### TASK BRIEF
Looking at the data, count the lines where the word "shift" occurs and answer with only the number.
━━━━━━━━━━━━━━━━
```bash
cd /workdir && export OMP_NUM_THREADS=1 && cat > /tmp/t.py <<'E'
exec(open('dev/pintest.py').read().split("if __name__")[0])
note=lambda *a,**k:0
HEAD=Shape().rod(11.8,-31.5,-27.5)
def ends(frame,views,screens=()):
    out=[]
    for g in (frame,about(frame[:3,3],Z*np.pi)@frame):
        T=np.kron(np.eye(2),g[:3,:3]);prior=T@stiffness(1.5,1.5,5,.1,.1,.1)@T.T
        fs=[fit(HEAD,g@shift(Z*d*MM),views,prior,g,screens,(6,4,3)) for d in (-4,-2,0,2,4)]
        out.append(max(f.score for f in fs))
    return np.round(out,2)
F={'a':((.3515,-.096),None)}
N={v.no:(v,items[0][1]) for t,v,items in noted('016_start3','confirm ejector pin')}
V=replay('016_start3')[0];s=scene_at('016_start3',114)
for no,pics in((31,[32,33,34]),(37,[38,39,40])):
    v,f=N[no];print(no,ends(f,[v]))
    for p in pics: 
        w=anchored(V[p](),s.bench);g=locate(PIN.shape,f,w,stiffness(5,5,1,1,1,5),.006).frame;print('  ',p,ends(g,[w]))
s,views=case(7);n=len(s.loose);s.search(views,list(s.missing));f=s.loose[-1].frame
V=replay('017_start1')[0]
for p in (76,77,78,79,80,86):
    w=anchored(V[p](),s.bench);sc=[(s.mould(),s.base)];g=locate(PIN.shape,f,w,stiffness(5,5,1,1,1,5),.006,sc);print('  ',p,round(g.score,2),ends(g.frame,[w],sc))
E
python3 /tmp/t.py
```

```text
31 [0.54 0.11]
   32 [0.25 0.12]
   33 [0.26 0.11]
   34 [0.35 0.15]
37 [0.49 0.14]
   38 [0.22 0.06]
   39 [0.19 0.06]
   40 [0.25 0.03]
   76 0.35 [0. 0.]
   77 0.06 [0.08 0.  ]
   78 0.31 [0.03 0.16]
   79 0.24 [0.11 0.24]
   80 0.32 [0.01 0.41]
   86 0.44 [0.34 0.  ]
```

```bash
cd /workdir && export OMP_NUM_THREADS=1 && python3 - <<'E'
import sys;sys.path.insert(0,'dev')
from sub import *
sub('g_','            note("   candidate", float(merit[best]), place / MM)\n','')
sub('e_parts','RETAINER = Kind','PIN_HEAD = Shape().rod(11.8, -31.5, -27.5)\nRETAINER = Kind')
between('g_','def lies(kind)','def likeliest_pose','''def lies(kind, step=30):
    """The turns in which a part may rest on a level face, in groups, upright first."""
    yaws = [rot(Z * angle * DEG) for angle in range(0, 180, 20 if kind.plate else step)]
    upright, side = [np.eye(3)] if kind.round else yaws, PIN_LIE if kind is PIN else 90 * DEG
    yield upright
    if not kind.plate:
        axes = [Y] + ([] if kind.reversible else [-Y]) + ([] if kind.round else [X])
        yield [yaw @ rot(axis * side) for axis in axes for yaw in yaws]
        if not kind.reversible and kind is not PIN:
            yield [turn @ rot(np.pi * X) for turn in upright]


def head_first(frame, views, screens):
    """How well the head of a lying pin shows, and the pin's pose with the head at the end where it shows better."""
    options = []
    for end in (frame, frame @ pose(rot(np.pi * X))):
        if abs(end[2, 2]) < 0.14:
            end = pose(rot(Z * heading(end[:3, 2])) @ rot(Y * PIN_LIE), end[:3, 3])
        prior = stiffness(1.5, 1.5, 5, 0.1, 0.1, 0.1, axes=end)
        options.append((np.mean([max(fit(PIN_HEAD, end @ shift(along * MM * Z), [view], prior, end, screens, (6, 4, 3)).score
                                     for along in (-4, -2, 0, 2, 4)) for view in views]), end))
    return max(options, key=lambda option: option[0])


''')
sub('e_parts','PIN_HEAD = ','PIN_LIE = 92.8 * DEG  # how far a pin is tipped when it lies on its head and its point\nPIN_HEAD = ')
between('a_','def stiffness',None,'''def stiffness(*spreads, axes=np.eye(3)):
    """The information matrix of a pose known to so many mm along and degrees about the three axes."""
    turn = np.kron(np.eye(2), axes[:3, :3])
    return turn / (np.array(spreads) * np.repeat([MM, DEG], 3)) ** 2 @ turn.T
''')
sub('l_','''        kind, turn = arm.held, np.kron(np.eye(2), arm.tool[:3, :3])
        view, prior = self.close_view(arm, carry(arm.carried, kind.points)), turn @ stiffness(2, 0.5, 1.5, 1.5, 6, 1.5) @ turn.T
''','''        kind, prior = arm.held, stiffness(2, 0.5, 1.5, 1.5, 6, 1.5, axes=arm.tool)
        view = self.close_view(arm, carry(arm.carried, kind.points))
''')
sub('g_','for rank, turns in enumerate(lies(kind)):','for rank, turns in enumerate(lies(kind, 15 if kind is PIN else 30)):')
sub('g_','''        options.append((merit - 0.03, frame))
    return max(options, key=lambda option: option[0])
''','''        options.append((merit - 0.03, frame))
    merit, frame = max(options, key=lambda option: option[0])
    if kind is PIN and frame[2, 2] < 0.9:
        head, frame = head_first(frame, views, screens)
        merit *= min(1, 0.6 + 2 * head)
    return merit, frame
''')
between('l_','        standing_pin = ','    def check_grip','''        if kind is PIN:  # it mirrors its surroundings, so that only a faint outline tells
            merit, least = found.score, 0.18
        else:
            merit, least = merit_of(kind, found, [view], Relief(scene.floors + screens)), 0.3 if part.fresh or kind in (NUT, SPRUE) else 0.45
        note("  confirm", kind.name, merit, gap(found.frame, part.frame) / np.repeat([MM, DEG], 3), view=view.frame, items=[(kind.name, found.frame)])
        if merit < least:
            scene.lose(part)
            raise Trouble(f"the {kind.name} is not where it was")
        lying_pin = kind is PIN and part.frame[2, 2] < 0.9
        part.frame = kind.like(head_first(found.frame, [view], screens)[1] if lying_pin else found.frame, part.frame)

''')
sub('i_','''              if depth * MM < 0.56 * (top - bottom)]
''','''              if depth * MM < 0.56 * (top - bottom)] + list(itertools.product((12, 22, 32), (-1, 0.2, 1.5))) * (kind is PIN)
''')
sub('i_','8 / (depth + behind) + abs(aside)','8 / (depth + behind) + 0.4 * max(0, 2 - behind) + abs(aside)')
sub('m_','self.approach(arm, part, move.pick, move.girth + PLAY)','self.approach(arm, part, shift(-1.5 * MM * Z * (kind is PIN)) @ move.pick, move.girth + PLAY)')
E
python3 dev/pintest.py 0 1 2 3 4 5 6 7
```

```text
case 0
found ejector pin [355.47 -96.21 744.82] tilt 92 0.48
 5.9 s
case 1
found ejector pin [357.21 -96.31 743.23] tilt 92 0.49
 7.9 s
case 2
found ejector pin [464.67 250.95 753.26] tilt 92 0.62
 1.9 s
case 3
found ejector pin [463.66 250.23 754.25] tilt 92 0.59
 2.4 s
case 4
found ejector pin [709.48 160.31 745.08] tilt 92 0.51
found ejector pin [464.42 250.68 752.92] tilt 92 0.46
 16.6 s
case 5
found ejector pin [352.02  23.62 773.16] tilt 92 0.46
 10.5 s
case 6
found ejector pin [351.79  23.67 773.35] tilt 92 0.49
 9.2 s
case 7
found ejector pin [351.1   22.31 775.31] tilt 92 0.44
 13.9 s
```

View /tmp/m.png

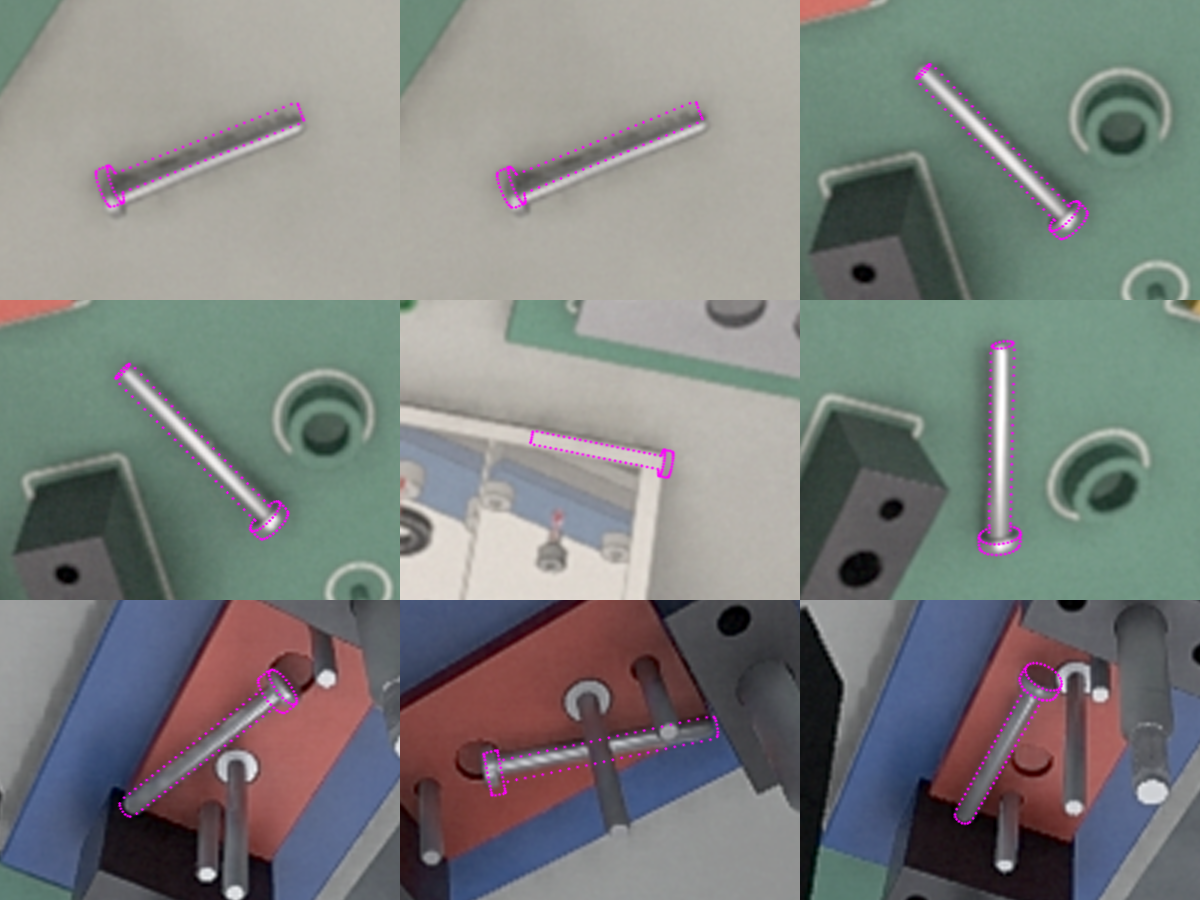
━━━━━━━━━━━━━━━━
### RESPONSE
3